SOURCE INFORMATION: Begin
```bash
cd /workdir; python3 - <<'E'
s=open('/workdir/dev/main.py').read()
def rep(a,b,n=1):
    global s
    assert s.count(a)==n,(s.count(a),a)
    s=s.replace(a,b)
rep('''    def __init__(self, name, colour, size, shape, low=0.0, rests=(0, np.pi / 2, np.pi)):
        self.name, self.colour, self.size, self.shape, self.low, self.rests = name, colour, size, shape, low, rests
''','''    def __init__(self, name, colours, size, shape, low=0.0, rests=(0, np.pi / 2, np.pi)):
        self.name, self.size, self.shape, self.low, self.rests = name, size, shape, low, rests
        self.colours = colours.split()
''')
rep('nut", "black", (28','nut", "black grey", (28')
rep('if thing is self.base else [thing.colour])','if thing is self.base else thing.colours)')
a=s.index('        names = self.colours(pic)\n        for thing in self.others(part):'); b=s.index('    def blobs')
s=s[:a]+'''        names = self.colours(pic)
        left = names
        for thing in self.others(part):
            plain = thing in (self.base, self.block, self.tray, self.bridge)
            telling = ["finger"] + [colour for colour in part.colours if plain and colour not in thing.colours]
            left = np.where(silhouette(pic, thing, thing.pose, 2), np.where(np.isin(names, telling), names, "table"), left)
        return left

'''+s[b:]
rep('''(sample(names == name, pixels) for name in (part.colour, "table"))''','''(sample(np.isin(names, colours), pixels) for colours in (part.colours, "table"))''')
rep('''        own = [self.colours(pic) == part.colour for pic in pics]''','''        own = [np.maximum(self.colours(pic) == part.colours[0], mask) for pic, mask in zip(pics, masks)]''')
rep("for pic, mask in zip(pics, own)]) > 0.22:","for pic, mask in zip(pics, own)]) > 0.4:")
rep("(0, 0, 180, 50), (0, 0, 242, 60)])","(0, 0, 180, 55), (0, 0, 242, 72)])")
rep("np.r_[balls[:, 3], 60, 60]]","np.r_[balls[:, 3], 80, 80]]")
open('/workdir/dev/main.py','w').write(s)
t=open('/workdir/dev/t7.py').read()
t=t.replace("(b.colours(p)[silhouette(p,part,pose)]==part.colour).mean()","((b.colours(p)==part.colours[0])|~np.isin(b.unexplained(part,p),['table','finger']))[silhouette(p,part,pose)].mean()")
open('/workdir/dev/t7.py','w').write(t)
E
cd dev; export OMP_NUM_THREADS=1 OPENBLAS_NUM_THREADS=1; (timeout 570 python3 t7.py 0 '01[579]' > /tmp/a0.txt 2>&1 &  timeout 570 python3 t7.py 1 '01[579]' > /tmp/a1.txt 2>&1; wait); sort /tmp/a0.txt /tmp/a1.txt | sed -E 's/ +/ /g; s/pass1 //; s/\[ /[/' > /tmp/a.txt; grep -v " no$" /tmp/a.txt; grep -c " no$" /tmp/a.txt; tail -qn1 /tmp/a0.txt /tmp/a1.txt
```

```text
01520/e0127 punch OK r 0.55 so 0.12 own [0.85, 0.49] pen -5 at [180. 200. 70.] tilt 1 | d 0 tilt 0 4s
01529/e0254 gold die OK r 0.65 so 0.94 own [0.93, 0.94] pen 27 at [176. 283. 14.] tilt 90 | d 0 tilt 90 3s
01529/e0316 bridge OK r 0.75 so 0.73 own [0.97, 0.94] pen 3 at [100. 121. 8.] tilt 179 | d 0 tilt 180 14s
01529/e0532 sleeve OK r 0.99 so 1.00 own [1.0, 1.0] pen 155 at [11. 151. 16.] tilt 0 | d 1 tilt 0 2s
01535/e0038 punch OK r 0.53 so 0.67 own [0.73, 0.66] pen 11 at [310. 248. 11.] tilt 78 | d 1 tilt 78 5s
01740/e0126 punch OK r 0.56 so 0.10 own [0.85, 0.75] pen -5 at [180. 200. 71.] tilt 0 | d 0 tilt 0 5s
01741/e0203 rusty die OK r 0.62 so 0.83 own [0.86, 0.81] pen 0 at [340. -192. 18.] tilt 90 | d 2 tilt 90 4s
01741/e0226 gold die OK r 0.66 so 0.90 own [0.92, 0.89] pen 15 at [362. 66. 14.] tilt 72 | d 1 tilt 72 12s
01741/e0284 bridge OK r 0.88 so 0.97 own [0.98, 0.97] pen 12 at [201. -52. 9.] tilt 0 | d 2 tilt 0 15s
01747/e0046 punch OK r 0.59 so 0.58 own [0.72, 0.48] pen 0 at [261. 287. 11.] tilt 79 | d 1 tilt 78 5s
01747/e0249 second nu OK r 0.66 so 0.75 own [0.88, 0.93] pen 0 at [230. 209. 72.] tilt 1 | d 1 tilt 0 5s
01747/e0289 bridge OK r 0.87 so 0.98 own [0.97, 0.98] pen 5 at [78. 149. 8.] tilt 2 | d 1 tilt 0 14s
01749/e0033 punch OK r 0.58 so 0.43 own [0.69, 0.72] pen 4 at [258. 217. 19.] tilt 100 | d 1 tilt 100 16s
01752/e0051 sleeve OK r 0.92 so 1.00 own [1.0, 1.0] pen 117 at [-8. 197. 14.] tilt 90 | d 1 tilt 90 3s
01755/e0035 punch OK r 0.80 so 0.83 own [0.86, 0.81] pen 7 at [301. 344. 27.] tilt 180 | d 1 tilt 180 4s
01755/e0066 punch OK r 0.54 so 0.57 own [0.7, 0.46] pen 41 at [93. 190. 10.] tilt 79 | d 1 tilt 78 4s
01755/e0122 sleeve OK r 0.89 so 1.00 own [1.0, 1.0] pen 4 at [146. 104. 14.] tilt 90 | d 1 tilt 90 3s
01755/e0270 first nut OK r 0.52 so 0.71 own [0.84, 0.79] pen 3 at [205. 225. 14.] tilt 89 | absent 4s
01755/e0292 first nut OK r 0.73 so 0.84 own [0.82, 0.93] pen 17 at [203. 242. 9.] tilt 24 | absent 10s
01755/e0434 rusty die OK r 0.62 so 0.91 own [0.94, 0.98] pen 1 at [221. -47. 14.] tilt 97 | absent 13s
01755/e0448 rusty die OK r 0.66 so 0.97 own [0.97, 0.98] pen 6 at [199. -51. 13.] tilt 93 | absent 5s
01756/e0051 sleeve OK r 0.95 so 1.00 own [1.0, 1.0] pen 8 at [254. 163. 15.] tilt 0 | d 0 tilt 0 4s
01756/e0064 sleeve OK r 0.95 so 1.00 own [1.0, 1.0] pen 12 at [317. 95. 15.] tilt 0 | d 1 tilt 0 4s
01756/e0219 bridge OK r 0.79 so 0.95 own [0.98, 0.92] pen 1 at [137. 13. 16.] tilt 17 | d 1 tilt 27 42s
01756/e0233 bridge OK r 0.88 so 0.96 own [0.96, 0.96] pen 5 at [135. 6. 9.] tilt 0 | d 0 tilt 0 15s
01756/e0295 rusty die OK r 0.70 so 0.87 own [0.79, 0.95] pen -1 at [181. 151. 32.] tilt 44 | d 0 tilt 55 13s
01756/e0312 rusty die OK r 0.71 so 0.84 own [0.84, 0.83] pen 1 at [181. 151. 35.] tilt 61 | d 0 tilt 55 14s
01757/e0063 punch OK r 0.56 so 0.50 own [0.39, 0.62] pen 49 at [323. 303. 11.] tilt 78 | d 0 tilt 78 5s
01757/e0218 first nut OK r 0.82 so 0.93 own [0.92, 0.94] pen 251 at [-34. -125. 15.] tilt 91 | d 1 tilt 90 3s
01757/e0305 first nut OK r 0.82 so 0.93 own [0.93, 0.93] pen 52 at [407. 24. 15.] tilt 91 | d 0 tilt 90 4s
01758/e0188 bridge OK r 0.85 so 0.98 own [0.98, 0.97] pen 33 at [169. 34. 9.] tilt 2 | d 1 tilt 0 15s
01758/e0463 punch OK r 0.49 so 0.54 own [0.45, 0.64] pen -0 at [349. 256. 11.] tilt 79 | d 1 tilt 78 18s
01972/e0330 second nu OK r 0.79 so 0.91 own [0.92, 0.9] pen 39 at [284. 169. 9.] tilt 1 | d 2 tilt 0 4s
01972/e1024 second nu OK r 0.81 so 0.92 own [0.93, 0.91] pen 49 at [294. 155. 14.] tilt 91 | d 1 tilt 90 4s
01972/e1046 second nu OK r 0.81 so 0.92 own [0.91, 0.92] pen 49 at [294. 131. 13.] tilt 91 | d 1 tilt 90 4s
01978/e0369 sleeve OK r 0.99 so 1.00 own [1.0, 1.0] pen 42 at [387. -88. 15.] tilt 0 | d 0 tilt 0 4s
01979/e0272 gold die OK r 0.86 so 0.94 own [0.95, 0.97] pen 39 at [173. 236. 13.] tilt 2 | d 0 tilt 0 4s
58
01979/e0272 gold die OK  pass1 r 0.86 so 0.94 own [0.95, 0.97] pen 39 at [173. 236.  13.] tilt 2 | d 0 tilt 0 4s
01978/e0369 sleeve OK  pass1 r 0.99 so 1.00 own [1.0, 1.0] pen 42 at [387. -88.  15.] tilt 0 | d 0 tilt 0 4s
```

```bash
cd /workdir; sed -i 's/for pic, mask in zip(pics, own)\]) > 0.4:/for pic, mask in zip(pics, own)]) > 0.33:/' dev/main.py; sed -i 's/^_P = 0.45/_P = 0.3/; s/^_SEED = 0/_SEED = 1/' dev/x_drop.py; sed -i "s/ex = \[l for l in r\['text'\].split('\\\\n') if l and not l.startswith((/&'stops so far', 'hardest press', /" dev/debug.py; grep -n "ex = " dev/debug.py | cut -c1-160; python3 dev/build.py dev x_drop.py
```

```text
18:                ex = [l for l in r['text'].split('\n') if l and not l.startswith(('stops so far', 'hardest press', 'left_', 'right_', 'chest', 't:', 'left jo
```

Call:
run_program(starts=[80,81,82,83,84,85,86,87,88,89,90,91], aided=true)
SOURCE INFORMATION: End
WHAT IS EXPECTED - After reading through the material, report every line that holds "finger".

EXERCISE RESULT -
            telling = ["finger"] + [colour for colour in part.colours if plain and colour not in thing.colours]
t=t.replace("(b.colours(p)[silhouette(p,part,pose)]==part.colour).mean()","((b.colours(p)==part.colours[0])|~np.isin(b.unexplained(part,p),['table','finger']))[silhouette(p,part,pose)].mean()")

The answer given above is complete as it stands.